Friendship and influence ambling American racetrack aprons

by Frank Cotolo

Luck played an important role when I returned from England. On the long flight back, I began writing an article titled “Betting A Horse Of A Different Colour” [sic]. It was an in-depth report on thoroughbred race wagering in Great Britain for people on the west side of the Atlantic. After a week back in the USA I completed the article in my Hollywood and Vine office while writing hours of material for syndicated radio shows.

While researching periodicals where I could submit the article, I found the magazine Gambling Times (GT). Adding to the discovery it turned out its publishing offices just so happened to be located on Highland Boulevard around the corner from my apartment. This meant I could physically deliver the article and shmooze with editors; an edge over anyone submitting articles through the mail.

Armed with the current issue of the magazine (available at Hollywood’s popular streetside newspaper vendor) and a clean copy of my article I met with a GT editor.

“I cover baseball,” he said, “but I’ll get this it to the horse racing editor.”

“What is his name?”

“Mark Cramer. He doesn’t work out of this office.”

“Does he live in town?”

“Yeah, in the Valley.”

“Does he get a lot of article submissions?”

“He does a column but he looks at submissions.”

“And he makes the decisions to publish them?”

“Yeah. He’s the horse-gambling editor.”

“What about the harness racing column? This Barry Meadow? Does he live in the Valley as well?”

“He does a column. Any harness-gambling articles go through him. But there aren’t many harness-gambling articles. If any ever.”

“There must me more than there are for betting baseball considering it’s illegal to bet on baseball.”

“You can bet on baseball in Nevada where you can bet on anything. You heard of Nevada? It’s a state just to the west of…”

“Right.”

A few days later I received a call from Mark Cramer. He was impressed with my article and told me it would be published in an upcoming issue soon and he said he was interested in my continued input to the publication. We set up a meeting at Hollywood Park.

Mark began his pari-mutuels history betting harness racing in New York but his expertise came from thoroughbred racing. My interest in the thoroughbreds was twofold when we met. I was intrigued to pursue learning more about the breed after being smitten by Andy Beyer’s book, Picking Winners. Beyer’s speed-rating formula was becoming a treatise among thoroughbred bettors to the point where it was creating more of them and it seemed to me a worthy path for making money.

Especially from “the breed most likely to exist” as one professional player told me.

Cramer was a transplanted New Yorker and unlike any horseplayer I knew from the east coast. He had a PhD. The hoi polloi bettors I met in New York City were lucky if they made it through high school (in all fairness others like me fumbled through four years of college merely to escape military tours in Vietnam).

Cramer was the real academic thing and that was refreshing.

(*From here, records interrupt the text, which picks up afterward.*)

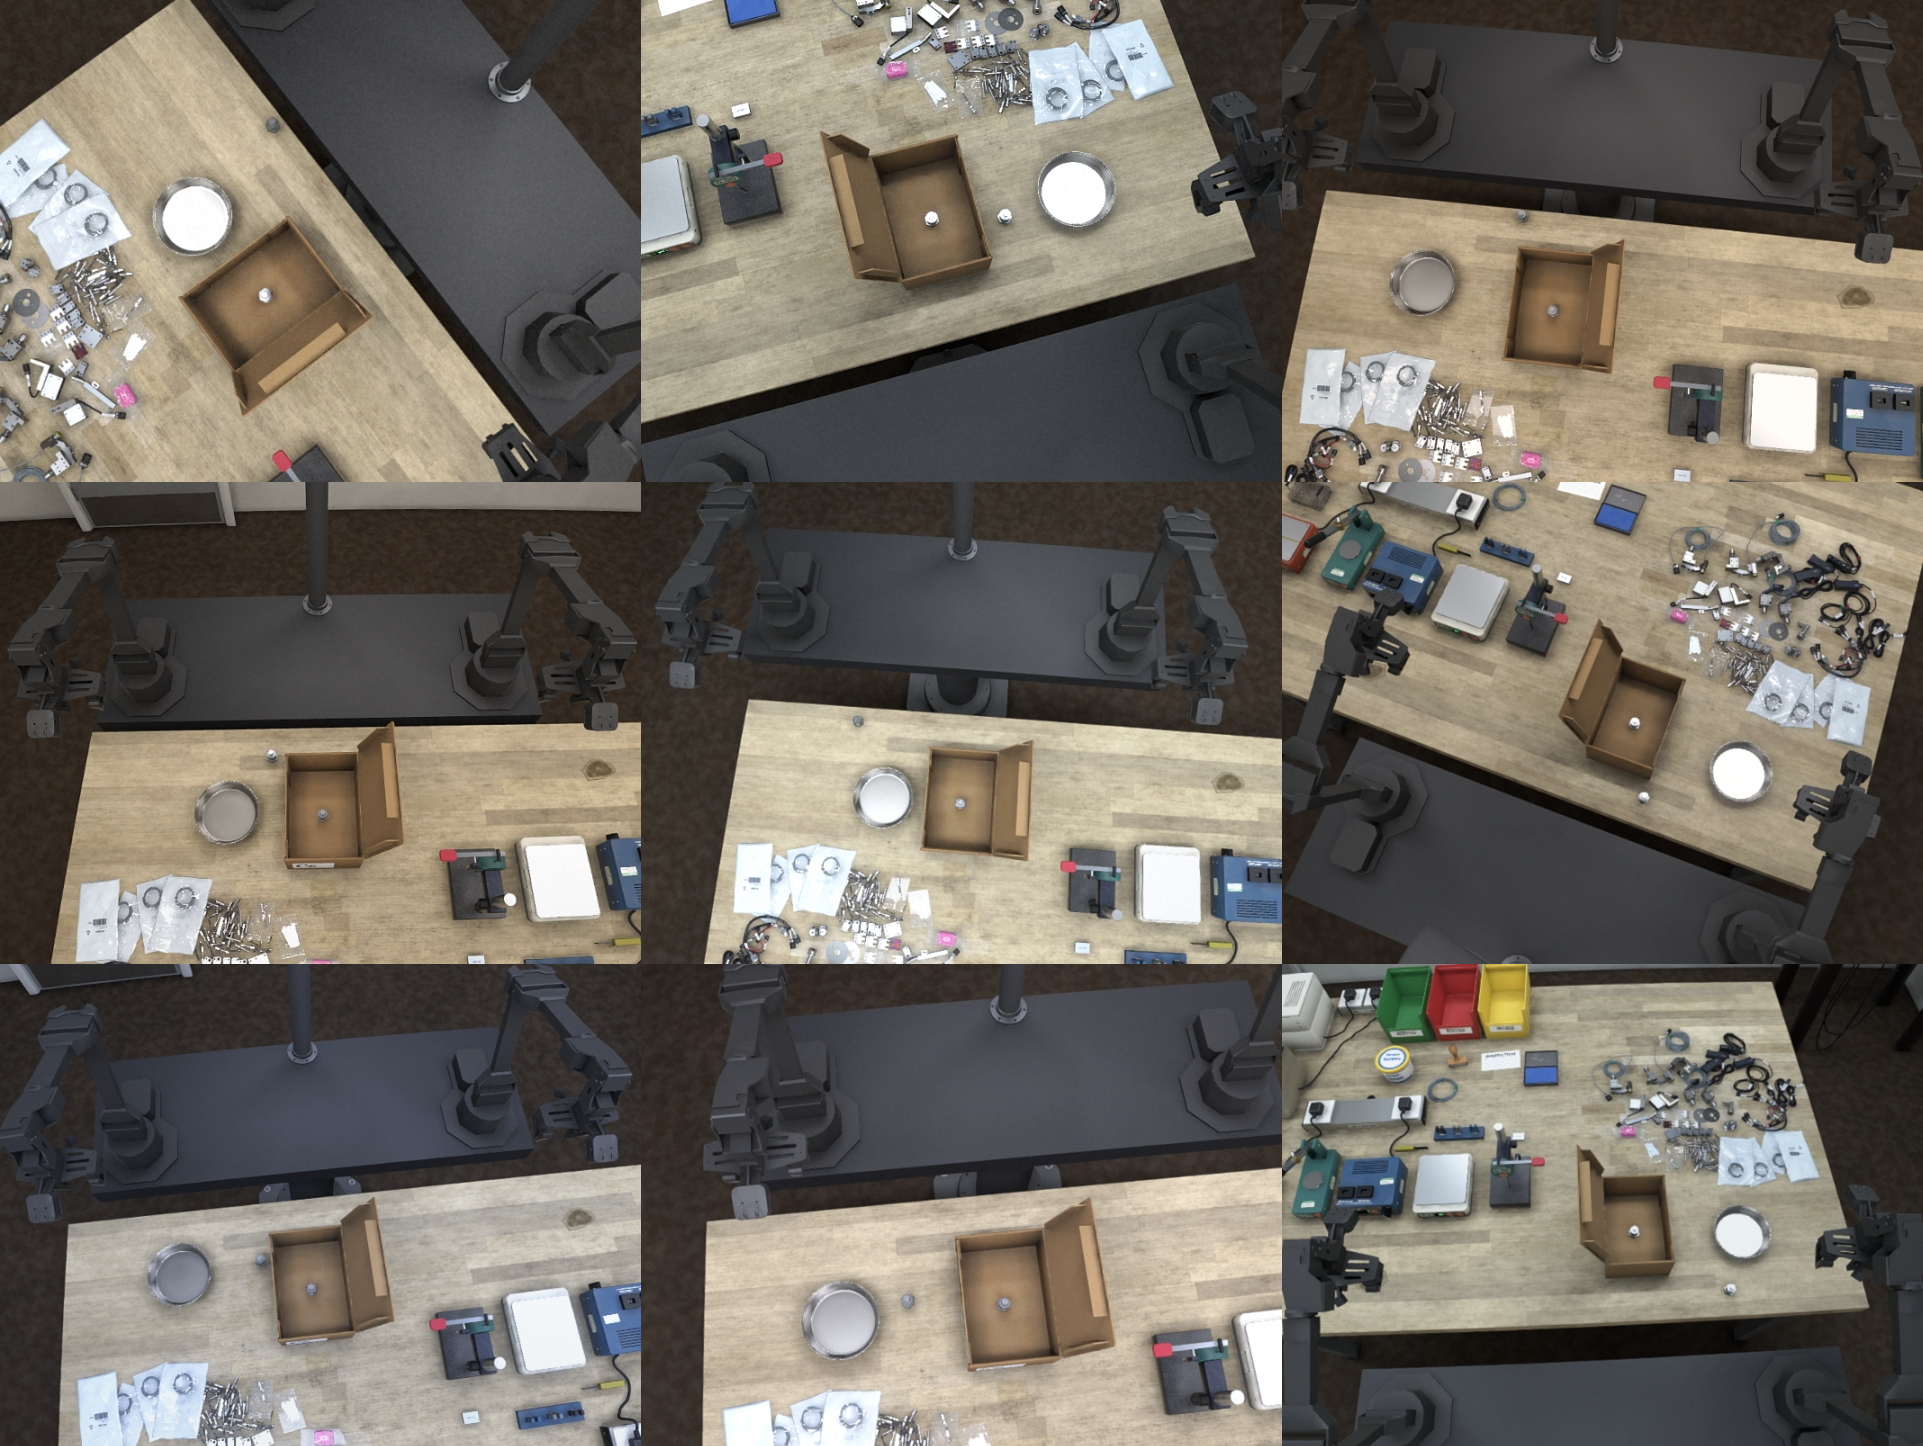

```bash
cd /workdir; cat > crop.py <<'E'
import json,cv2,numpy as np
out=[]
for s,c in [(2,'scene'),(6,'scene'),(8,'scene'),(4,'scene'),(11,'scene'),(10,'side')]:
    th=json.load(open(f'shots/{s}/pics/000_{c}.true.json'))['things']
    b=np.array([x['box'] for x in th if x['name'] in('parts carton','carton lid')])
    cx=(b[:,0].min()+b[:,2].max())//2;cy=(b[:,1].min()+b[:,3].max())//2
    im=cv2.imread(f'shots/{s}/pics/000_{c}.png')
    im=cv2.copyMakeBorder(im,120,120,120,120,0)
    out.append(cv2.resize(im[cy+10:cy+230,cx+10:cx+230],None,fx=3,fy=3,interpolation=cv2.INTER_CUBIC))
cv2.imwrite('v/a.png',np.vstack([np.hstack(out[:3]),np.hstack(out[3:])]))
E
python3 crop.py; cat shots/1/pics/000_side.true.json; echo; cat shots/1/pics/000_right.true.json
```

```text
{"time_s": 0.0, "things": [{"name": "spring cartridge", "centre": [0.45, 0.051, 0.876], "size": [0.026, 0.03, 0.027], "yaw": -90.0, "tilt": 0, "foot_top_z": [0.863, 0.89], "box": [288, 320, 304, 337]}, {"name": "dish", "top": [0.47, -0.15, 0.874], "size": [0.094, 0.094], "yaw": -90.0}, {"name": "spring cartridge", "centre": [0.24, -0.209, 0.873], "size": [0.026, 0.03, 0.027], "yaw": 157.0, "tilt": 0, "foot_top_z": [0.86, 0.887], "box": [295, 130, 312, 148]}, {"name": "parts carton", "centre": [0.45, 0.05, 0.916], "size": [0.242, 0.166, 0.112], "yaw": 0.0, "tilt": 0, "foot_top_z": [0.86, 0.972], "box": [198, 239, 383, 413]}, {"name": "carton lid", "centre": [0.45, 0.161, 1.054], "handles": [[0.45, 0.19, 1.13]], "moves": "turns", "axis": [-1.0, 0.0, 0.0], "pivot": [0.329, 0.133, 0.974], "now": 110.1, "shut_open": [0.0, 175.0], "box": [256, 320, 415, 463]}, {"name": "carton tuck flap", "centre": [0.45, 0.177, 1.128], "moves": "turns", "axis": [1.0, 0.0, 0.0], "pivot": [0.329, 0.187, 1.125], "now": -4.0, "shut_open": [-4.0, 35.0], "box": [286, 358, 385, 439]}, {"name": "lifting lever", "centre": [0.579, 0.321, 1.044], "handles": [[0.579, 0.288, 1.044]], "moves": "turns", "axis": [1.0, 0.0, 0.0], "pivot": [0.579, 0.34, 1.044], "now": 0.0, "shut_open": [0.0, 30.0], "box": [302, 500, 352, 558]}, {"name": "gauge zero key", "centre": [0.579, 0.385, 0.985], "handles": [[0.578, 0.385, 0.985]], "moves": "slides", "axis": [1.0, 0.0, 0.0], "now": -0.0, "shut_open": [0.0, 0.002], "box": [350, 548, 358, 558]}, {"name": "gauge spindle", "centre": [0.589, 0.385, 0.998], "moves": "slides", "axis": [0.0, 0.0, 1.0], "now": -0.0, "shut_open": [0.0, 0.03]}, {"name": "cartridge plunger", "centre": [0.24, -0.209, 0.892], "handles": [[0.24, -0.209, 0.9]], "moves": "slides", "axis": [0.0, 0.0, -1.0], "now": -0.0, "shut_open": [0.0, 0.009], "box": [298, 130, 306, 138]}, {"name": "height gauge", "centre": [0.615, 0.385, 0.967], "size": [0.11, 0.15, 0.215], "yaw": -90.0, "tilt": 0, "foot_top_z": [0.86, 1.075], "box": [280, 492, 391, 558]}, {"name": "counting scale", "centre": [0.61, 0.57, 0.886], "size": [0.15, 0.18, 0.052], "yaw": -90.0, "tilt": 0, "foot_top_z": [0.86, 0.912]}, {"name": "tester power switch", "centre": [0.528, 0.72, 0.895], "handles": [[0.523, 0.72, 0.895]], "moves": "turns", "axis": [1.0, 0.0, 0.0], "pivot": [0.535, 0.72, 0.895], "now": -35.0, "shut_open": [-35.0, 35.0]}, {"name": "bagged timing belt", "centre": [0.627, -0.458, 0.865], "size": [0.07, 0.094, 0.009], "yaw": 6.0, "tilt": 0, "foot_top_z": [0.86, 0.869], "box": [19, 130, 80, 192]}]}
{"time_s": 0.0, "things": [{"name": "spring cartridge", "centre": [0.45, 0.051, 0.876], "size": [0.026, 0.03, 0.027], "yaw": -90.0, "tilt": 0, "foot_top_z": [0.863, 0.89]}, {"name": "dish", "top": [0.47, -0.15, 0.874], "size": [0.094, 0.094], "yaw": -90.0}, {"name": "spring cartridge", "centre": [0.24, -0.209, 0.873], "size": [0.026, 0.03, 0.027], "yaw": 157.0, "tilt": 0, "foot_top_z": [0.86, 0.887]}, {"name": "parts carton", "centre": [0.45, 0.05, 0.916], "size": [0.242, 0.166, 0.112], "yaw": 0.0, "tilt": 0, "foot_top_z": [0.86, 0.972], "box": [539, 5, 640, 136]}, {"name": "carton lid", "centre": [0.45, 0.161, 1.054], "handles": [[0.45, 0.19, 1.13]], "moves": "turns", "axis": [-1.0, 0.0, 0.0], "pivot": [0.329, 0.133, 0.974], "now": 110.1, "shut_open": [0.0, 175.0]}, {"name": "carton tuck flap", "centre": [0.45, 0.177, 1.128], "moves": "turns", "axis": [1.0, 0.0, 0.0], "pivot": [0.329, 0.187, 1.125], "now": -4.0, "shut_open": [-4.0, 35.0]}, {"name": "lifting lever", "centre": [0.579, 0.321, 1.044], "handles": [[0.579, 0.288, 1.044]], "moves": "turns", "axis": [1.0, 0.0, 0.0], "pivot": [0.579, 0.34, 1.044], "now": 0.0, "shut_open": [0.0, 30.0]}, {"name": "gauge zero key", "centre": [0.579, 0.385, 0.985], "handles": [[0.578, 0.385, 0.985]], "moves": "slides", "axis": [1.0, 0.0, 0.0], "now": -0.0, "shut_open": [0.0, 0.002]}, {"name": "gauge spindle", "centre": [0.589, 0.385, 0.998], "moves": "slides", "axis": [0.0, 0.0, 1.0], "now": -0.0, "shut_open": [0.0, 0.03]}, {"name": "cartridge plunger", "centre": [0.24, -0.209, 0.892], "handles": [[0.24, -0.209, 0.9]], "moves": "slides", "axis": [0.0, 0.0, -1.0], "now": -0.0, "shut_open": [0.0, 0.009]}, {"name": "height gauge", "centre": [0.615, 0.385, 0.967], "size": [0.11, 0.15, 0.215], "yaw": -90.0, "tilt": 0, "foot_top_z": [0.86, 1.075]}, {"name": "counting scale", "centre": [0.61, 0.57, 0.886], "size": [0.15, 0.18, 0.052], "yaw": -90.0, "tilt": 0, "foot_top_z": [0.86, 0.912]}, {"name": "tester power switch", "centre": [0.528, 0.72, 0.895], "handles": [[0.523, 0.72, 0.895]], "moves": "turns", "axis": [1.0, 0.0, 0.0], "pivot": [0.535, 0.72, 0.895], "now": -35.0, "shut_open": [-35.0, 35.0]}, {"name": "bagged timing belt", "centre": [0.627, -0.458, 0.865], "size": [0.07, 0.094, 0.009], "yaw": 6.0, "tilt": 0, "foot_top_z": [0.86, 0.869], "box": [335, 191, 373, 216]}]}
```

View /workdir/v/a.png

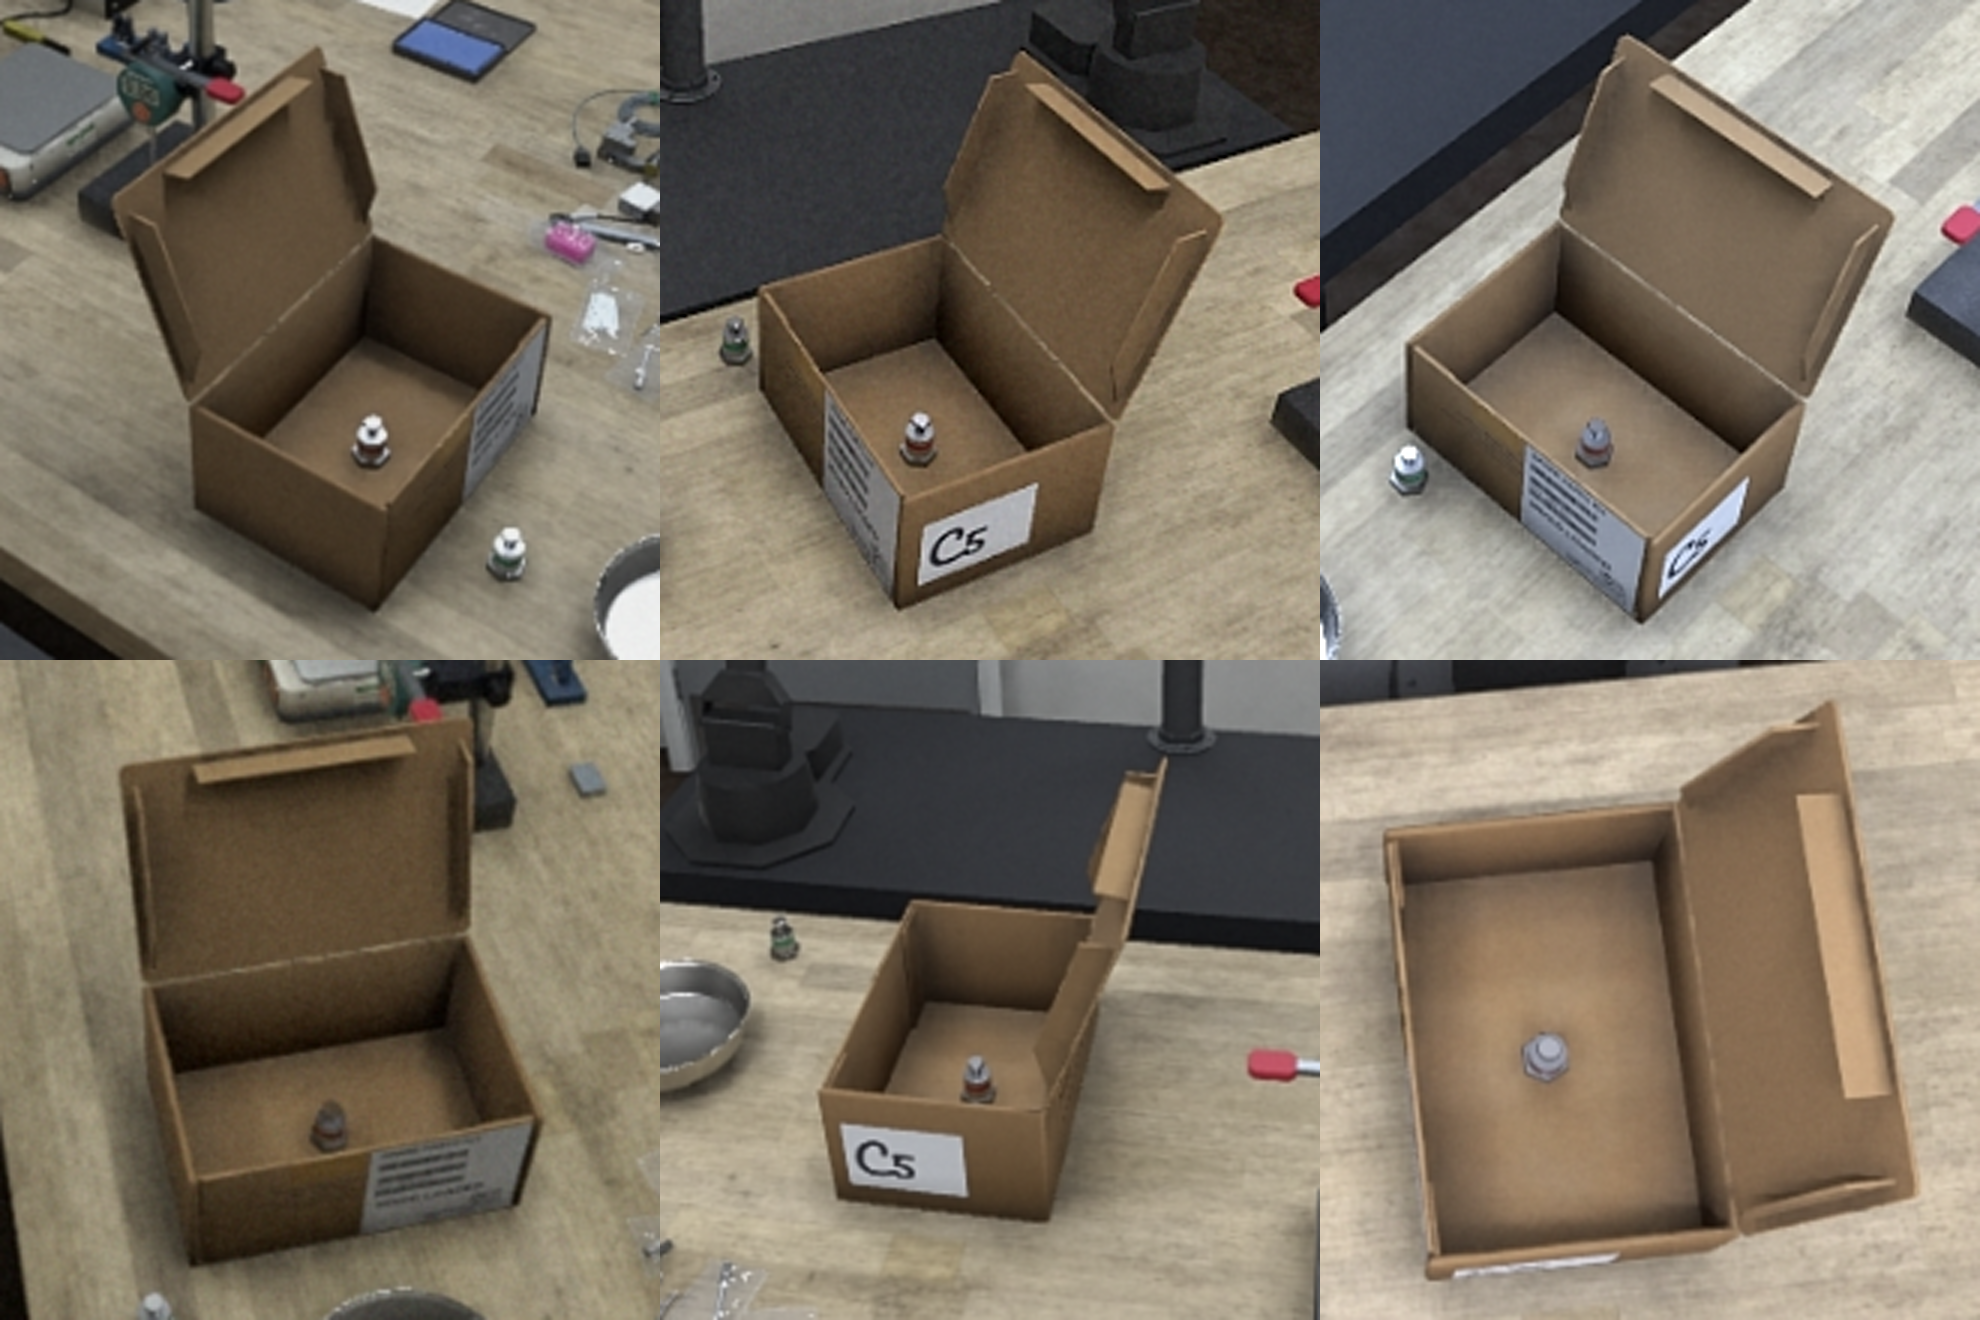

Intelligence counted in my book. Beyer clearly made it a component for successful gaming but Cramer added to it a heartfelt love for the game and that heightened its dreadful reputation.

I was not about to give up harness racing and replace it with thoroughbred racing but as is my nature, and thanks to meeting Cramer, I added thoroughbred knowledge to my sprawled professional agenda. My plan was simple, continue my creative jobs at Audio Stimulation (including various road trips and local

performances with Wolfman Jack for TV and radio and on stage); write articles for GT and pop periodicals (some ghost-written for Wolfman Jack) and in my spare time follow Beyer’s speed figures for the thoroughbred meets. I would find sometime during all that to breathe normally and care for life’s many other personal chores. As for harness racing? Los Alamitos harness racing held on by a thread and though I intended solo visits. Shuffling work commitments I was off to the races with Mark Cramer.

He was full of energy at the track and we shared a natural habit of ambling the apron at Hollypark [sic] where between races I displayed my speed figures and Mark complemented them with angle-and-method-play tactics which I respected since among his handicapping observations he knew volumes about the breed and sprints versus routes and turf versus dirt and the patterns of local jockeys and trainers.

We also paired well because Mark’s occupational agenda (for one as a college professor) was also stacked, and he had a wife and child. We managed it all doggedly. Like when Santa Anita opened and we could not attend a day’s card we went to early-morning wagering to make bets.

It was an enriching camaraderie since he was multifarious and always up for conversations about anything but horse racing. Like art and literature and music and the assortment of figures involved. And our outside-of-racing writing. Cramer authored books on topics other than handicapping races. Fiction and non-fiction. I was grateful when he asked me to write the foreword to “Kinky Handicapping,” a book with unique approaches to finding valuable bets.